I was part of the founding team at MetaMed, a personalized medicine startup. We went out of business back in 2015. We made a lot of mistakes due to inexperience, some of which I deeply regret.
I’m reflecting on that now, because Perlara just went out of business, and they got a lot farther on our original dream than we ever did. Q-State Biosciences, which is still around, is using a similar model.
The phenomenon that inspired MetaMed is that we knew of stories of heroic, scientifically literate patients and families of patients with incurable diseases, who came up with cures for their own conditions. Physicist Leo Szilard, the “father of the atom bomb”, designed a course of radiation therapy to cure his own bladder cancer. Computer scientist Matt Might analyzed his son’s genome to find a cure for his rare disorder. Cognitive scientist Joshua Tenenbaum found a personalized treatment for his father’s cancer.
So, we thought, could we try to scale up this process to help more people?
In Lois McMaster Bujold’s science fiction novels, the hero suffers an accident that leaves him with a seizure disorder. He goes to a medical research center and clinic, the Durona Group, and they design a neural prosthetic for him that prevents the seizures.
This sounds like it ought to be a thing that exists. Patient-led, bench-to-bedside drug discovery or medical device engineering. You get an incurable disease, you fund scientists/doctors/engineers to discover a cure, and now others with the disease can also be cured.
There’s actually a growing community of organizations trying to do things sort of in this vein. Recursion Pharmaceuticals, where I used to work, does drug discovery for rare diseases. Sv.ai organizes hackathons for analyzing genetic data to help patients with rare diseases find the root cause. Perlara and Q-state use animal models and in-vitro models respectively to simulate patients’ disorders, and then look for drugs or gene therapies that reverse those disease phenotypes in the animals or cells.
Back at MetaMed, I think we were groping towards something like this, but never really found our way there.
One reason is that we didn’t narrow our focus enough. We were trying to solve too many problems at once, all called “personalized medicine.”
Personalized Lifestyle Optimization
Some “personalized medicine” is about health optimization for basically healthy people. A lot of it amounts to superficial personalization on top of generic lifestyle advice. Harmless, but more of a marketing thing than a science thing, and not very interesting from a humanitarian perspective. Sometimes, we tried to get clients from this market. I pretty much always thought this was a bad idea.
Personalized Medicine For All
Some “personalized medicine” is about the claim that the best way to treat even common diseases often depends on individual factors, such as genes.
This was part of our pitch, but as I learned more, I came to believe that this kind of “personalization” has very little applicability. In most cases, we don’t know enough about how genes affect response to treatment to be able to improve outcomes by stratifying treatments based on genes. In the few cases where we know people with different genes need different treatments, it’s often already standard medical practice to run those tests.
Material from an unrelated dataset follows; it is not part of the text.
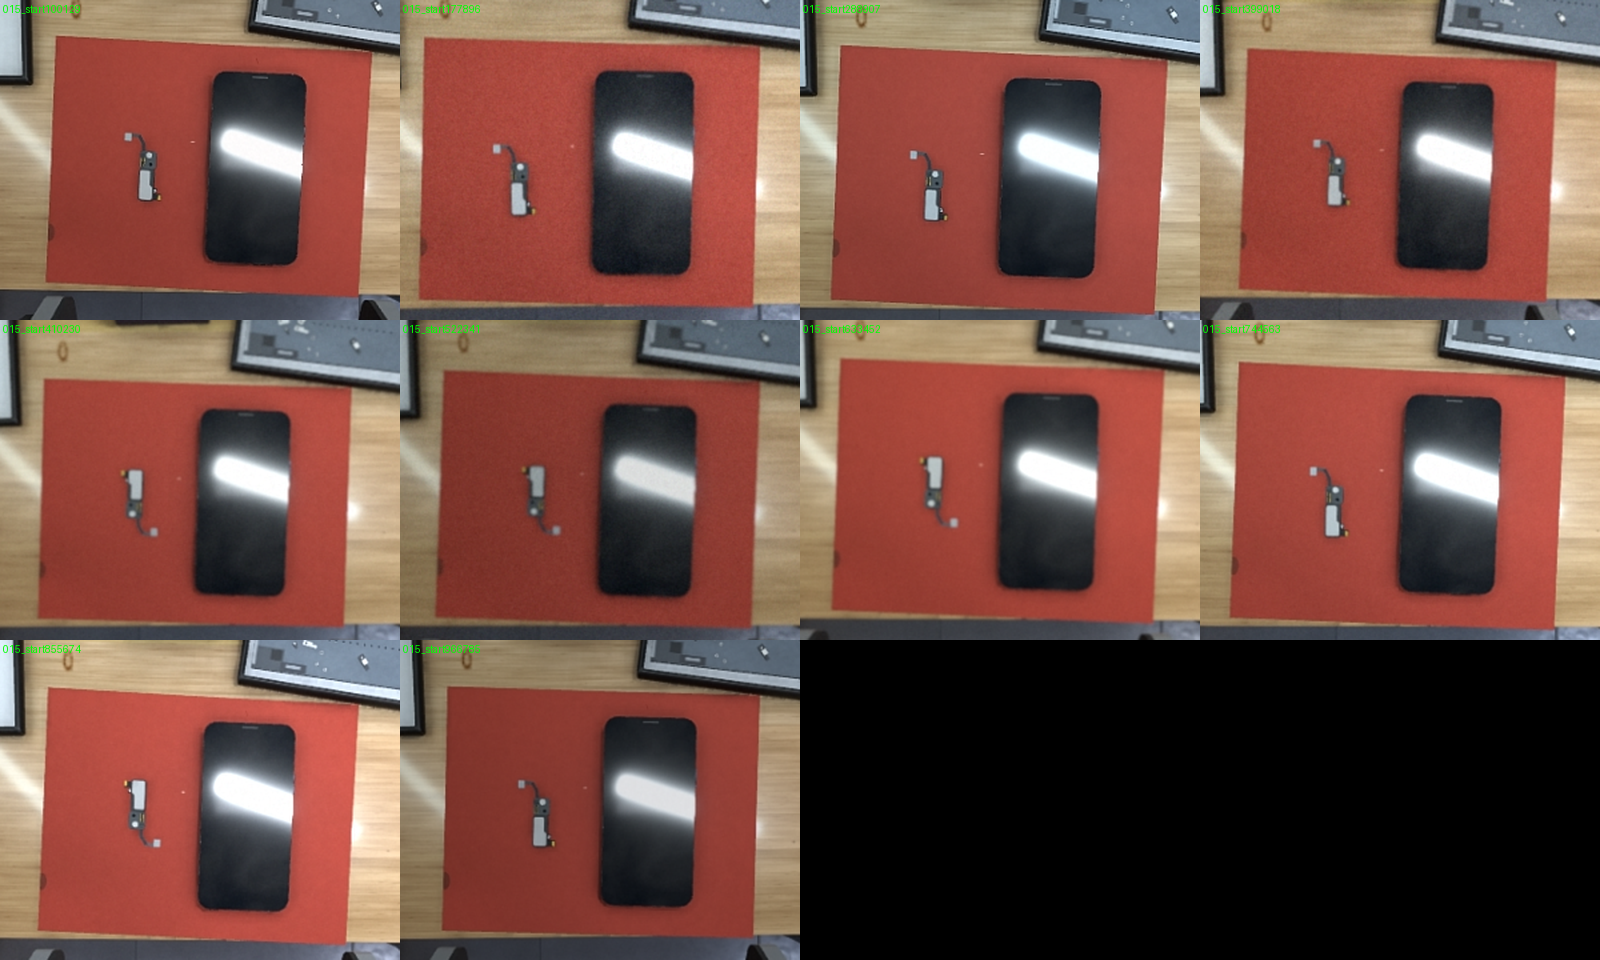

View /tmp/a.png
I now think there’s not a clear opportunity for a startup to improve the baseline through this kind of personalized medicine.
Preventing Medical Error
Some of our founding inspirations were the work of Gerd Gigerenzer and Atul Gawande, who showed that medical errors were the cause of many deaths, that doctors tend to be statistically illiterate, and that systematizing tools like checklists and statistical prediction rules save lives. We wanted to be part of the “evidence-based medicine” movement by helping patients whose doctors had failed them.
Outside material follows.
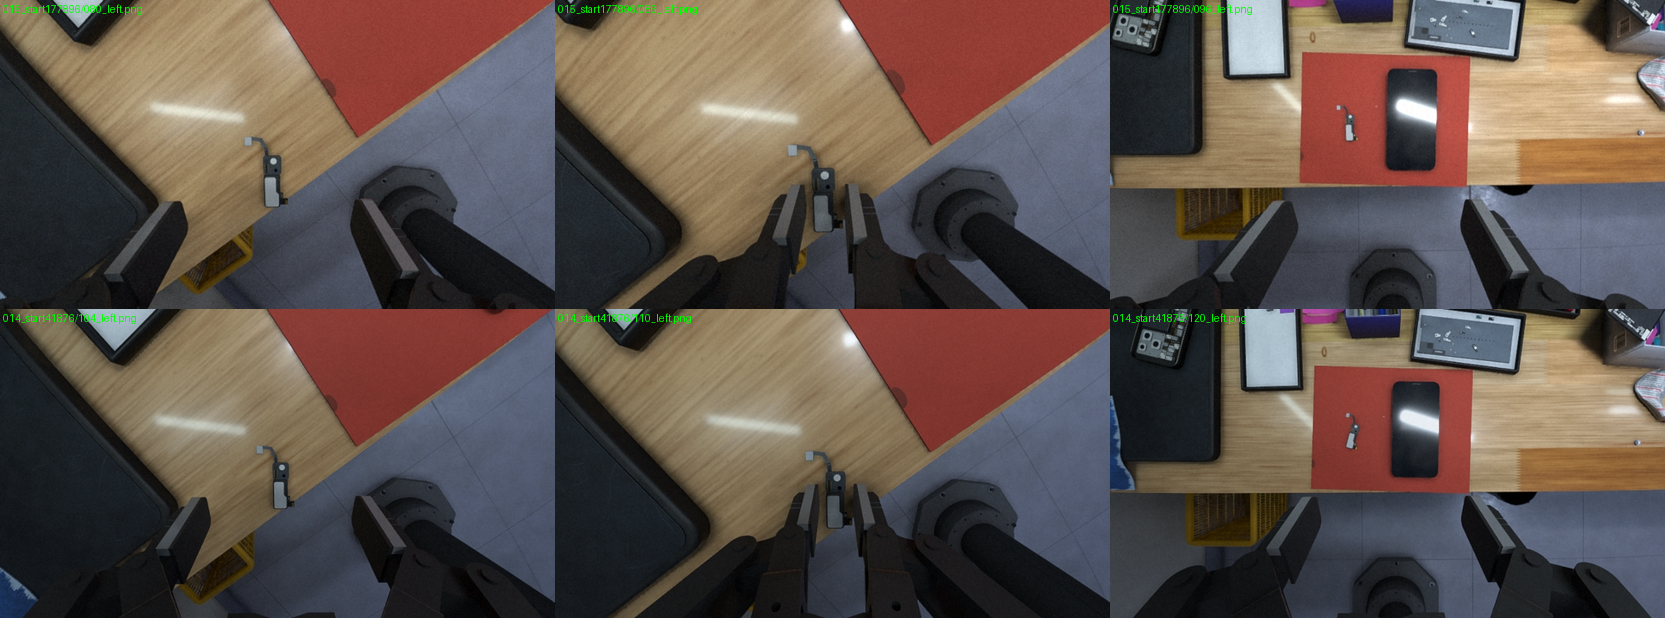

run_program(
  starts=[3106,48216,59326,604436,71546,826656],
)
I now think that we weren’t really in a position to do that as a company that sold consultations to individual patients. Many of the improvements in systematization that were clearly “good buys” have, in fact, been implemented in hospitals since Gawande and Gigerenzer first wrote about them. We never saw a clear-cut case of a patient whose doctors had “dropped the ball” by giving them an obviously wrong treatment, except where the patient was facing financial hardship and had to transfer to substandard medical care. I think doctors don’t make true unforced errors in diagnosis or treatment plan that often; and medical errors like “operating on the wrong leg” that happen in fast-paced decisionmaking environments were necessarily outside our scope. I think there might be an opportunity to do a lot better than baseline by building a “smart hospital” that runs on checklists, statistical prediction rules, outcomes monitoring, and other evidence-based practices — Intermountain is the closest thing I know about, and they do get great outcomes — but that’s an epically hard problem, it’s political as much as medical and technological, and we weren’t in a position to make any headway on it.
AI Diagnosis
We were also hoping to automate diagnosis and treatment planning in a personalized manner. “Given your symptoms, demographics, and genetic & lab test data, and given published research on epidemiology and clinical experiments, what are the most likely candidate diagnoses for you, and what are the treatments most likely to be effective for you?”
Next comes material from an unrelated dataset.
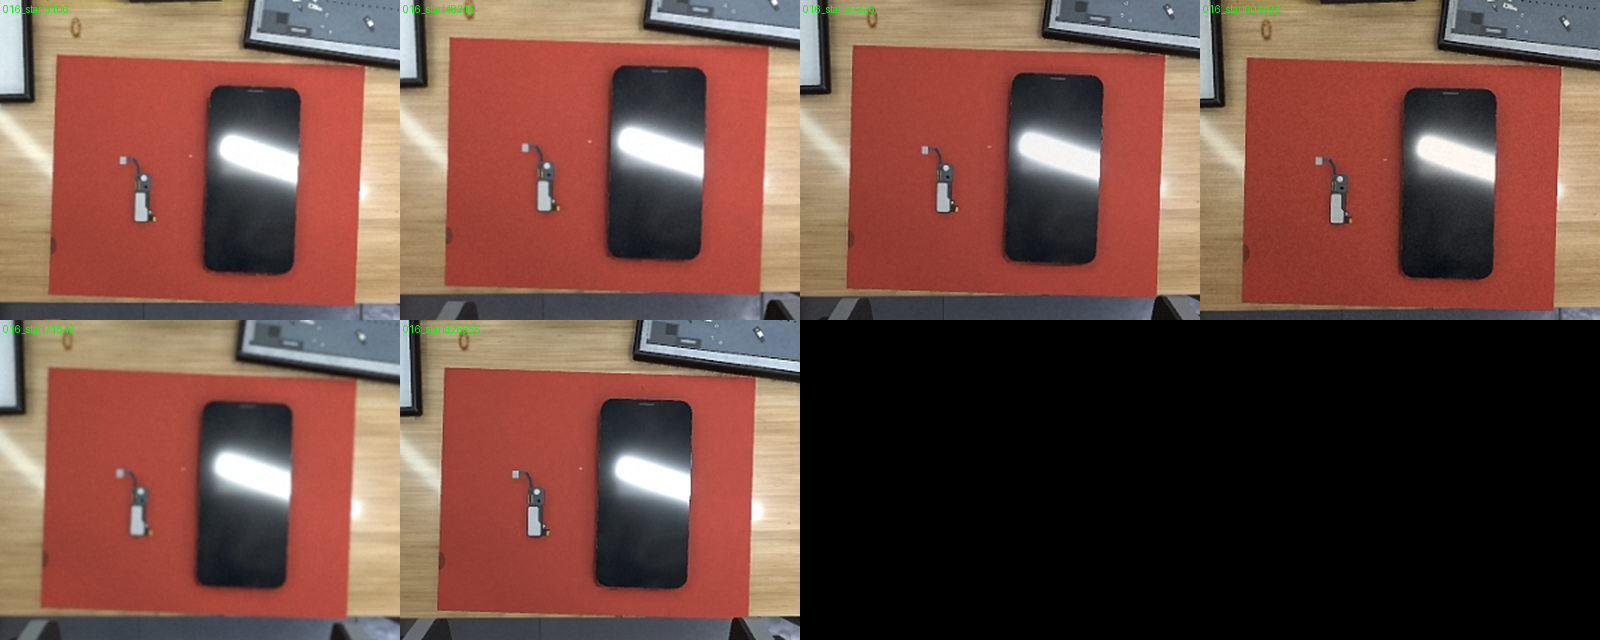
I used to be a big believer in the potential of this approach, but in the process of actually trying to build the AI, I ran into obstacles which were fundamentally philosophical. (No, it’s not “machines don’t have empathy” or anything like that. It’s about the irreducible dependence on how you frame the problem, which makes “expert systems” dependent on an impractical, expensive amount of human labor up front.)
Connecting Patients with Experimental Therapies
Yet another “personalized medicine” problem we were trying to solve is the fact that patients with incurable diseases have a hard time learning about and getting access to experimental therapies, and could use a consultant who would guide them through the process and help get them into studies of new treatments.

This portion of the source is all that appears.